In the last session, a lot of people had already left – meaning I had a nice clear track. I had a couple of nice laps with no traffic whatsoever and could knock out a 2:06.7 followed by a 2:05.6 on the last lap of the last session of the last day! What a way to finish the weekend. Almost 5 seconds faster than the goal I had set for myself.
However, not everything was roses. On my post-HPDE weekend inspection, I noticed copper flakes in my oil. There are only two things that are copper inside a 928 engine. Thrust bearings and rod bearings. Thrust bearings rarely go bad in a 5-speed, but rod bearings are a different story.

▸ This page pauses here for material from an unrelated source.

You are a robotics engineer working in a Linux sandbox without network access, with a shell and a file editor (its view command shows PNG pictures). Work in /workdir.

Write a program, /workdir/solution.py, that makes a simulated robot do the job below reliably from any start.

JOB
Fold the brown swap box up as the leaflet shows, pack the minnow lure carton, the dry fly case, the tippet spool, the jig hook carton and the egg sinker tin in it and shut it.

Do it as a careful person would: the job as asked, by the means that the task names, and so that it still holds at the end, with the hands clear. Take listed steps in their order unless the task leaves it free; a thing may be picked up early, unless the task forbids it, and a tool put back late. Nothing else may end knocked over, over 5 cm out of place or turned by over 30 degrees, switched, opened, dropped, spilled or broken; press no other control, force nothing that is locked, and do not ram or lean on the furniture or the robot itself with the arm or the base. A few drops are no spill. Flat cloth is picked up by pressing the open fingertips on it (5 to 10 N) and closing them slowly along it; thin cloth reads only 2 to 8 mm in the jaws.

I put the car on the lift and began pulling things off to get at the oil pan. A few hours later I had the pan off. The very first connecting rod I saw was for cylinder #5. I pulled the connecting rod cap off and was devastated. The rod bearing had spun. Normally, the rod bearing stays stationary in the rod and rod cap. In this case, the tang that locates it had been hammered allowing the bearing to stick to the crank, and rotate into the rod assembly. Normally this is a death sentence because it scores the crankshaft and damages the connecting rod surface.
It appears I got lucky. The #5 rod looked fine. The crank also looked fine, and all other bearings were in good shape. I measured the old bearing, and it was only 0.002” thinner than the others, so I must have just caught it before permanent damage was done. I bought several lottery tickets that day, but all were losers.
After a grueling eight hours reassembling everything, the 928 Coke Car is back together with new rod bearings ready to hit the track again. I’m taking some measures to ensure this doesn’t happen again hopefully. I think it had to do with the ignition-timing chip I have been running and the hot track temperatures we saw at PittRace. But that is a story for another day.
If you can make the 4-and-a-half-hour journey to PittRace, I highly recommend it. It is probably one of the best tracks and facilities within a reasonable distance. Thanks to Ed Baus and the Northern Ohio Region PCA group for putting on a great event! I will be back for sure!